ムース: でしたらそれがどのように終わるのか教えてください。そうすれば、私があれを止めるために可能なあらゆる手を尽くしたかわかりますから。
SCP-6000-A: お前はすでに知っている、ムース。拒んだところで何も変わりはしないのだ。私はそのことを幼い少女だったころに学び、そしてお前は今そのことを知った。終わりを選ぶことはできない。決められるのはそれをどう受け止めるかだけだ。

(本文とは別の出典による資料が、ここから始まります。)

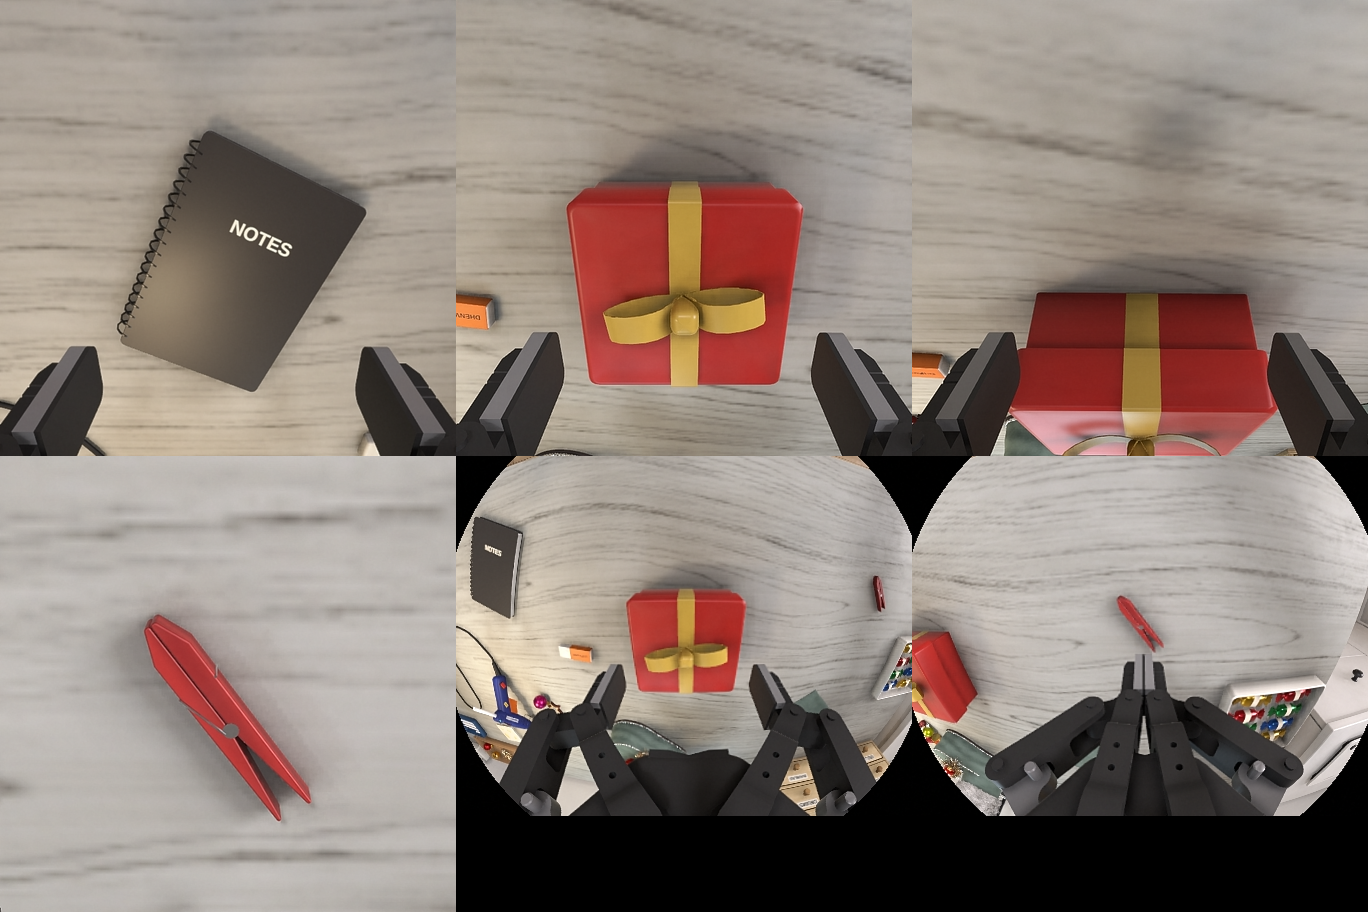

ムース: つまり、少女というのはあなたのことだったのですね。
SCP-6000-A: ああ。私でさえ今気づいたがな。記憶が戻ってきた。私は自らの物語の終わりが知りたくてあの魔方陣へ入った。そしてこの世界の物語がどのように幕を閉じるのかを知った。幸運なことに、それは同じことだったが。
ムース: 物語などありはしません。
SCP-6000-A: 存在するものすべてが物語だ。この物語は一室に腰を下ろし語り合う2人の人間が、跡形もなく消えて終わりを迎える。
ムース: それは深刻ですね。
SCP-6000-A: ある意味では、お前は光栄に思うべきなのだ。
ムース: なぜ私が?
SCP-6000-A: お前は自分の望んだように図書館を去った。そしてお前は誰にも認めようとしないだろうが、顔に書いてあるぞ - また図書館に戻りたいのだろう。
ムース: 冗談じゃありません。あそこは驚くべき場所ですが、誰もがそれを楽園であるかのように語ります。私が図書館を騙すよりずっと前に私の方が騙されていました。
SCP-6000-A: 恨んでも何の意味もないぞ。
ムース: その通りです。私にはやるべきことがありますので。まったくもってくだらない。
«記録終了»
補遺6000.8
進行中の収容試行
ヴェール・プロトコルの未曽有の失敗、およびそれに続くNx-001の反応に鑑みアマゾン盆地全域が隔離され、プロジェクト・フュージレイドの下財団とGOCの管理下に置かれました。SCP-6000は現在13キロメートルに及び、成長率も増加しています。
この時点で、BM-クラス"壊された虚構"シナリオが起草されました。